The “Intelligent Power Tower” was triggered by something right under the students’ noses: The mobile power outlets in the DTU classrooms. You could equip them with sensors to measure temperature, humidity, CO2 level etc., and not least determine their exact location, as they often are taken from the classroom to which they are allocated and put to use elsewhere. And on top of that, with the data collected you could determine which classrooms are occupied, making it easier to find an unoccupied one to use. 

Nadia Fleischer, Scarlett Avalon, and Orion Pilo set out to design a solution, using Bluetooth Low Energy beacons together with a NeoMesh backhaul system:

They equipped a sensor device mounted on top of the power tower with a Bosch BME-680 low power air quality sensor, a AMS TCS3472x Color Sensor for lux measuring, and an Electret Microphone Amplifier for noise measuring. They connected the sensors to an ESP32 Feather Board and a Bluetooth Low Energy transmitter. To receive the data from the transmitter they mounted a “sniffer” in the classroom consisting of a BLE receiver combined with a NeoCortec NeoMesh module. From the sniffer data could flow via NeoMesh to other nodes in the network and from there via WiFi to a database and on to a website, where you could see the measurements from the towers and their location. This setup uses the NeoCortec network as a backhaul system and enables deployment of “sniffers” in every classroom with data finding its way automatically through the network.

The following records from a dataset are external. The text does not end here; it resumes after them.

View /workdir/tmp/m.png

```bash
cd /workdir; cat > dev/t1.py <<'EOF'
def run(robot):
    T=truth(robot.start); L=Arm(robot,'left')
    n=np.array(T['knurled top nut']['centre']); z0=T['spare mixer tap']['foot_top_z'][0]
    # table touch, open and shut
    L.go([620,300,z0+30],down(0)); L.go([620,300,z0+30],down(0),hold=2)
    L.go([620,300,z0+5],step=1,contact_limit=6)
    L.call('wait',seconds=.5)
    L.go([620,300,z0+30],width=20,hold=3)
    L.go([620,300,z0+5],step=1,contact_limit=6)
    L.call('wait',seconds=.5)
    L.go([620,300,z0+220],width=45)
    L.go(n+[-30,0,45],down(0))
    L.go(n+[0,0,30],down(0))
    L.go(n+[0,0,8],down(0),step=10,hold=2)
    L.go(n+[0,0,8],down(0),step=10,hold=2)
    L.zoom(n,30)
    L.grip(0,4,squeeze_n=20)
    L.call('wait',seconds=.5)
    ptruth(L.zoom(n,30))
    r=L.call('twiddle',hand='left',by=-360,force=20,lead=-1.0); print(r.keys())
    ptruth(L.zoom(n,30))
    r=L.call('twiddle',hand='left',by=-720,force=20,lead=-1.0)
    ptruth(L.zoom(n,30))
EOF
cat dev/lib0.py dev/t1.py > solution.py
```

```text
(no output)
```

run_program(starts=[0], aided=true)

The solution uses Bluetooth Low Energy beacons together with a NeoMesh backhaul system

Many possibilities

The Intelligent Power Tower concept combines asset tracking with environmental sensors creating a number of interesting possibilities: Not only can you find the power tower you need. You can also measure air quality to improve your working environment. Furthermore, when the classroom is empty, the sensors can detect if somebody has left the lights on, or if a projector hasn’t been shut down properly and keeps on running. This can save energy, maintenance costs etc.

Interactive treasure hunt

And now to something completely different, yet still with NeoMesh making things work: A treasure hunt for children, with a toy animal, a xylophone and a locked treasure chest.

Charlotte Broksø Letting, Sophia Maria Seitz-Rasmussen, and Zarah Moradian’s treasure hunt uses connected sensors and a treasure box that unlocks if you perform the tasks required.

A look inside the sensor-equipped toy animal

The first thing you have to do is cuddle the toy animal, because it is sad. Three touch sensors determine if you have done the job well. If so, a small LCD display lights up and says “Thank you, now I’m happy again”. From there you proceed to the next step of the treasure hunt: a box with a small xylophone on top of it. Small lights indicate the short melody you have to play, and IR sensors check if you’ve done it right.

When you’ve performed that task you can move on to the treasure box itself. If you have cuddled the toy animal to its satisfaction, and played the melody as you should, small green lights on top of the treasure box light up. Push them, and a servomotor will open the box and reveal your reward. Al three parts of the setup use ESP32 microcontrollers and NeoCortec radio modules for connectivity.

For fun and learning

This treasure hunt of the future can be used not only for fun, incorporating interactivity and connectivity into toys. It can be used for teaching as well, for instance for students following a route through their own city learning about its history, or in the countryside to learn about biology and environmental issues.

We wish Charlotte, Pilo, Scarlett, Sophia, Nadia, and Zarah the best of luck in their future careers as tech innovators.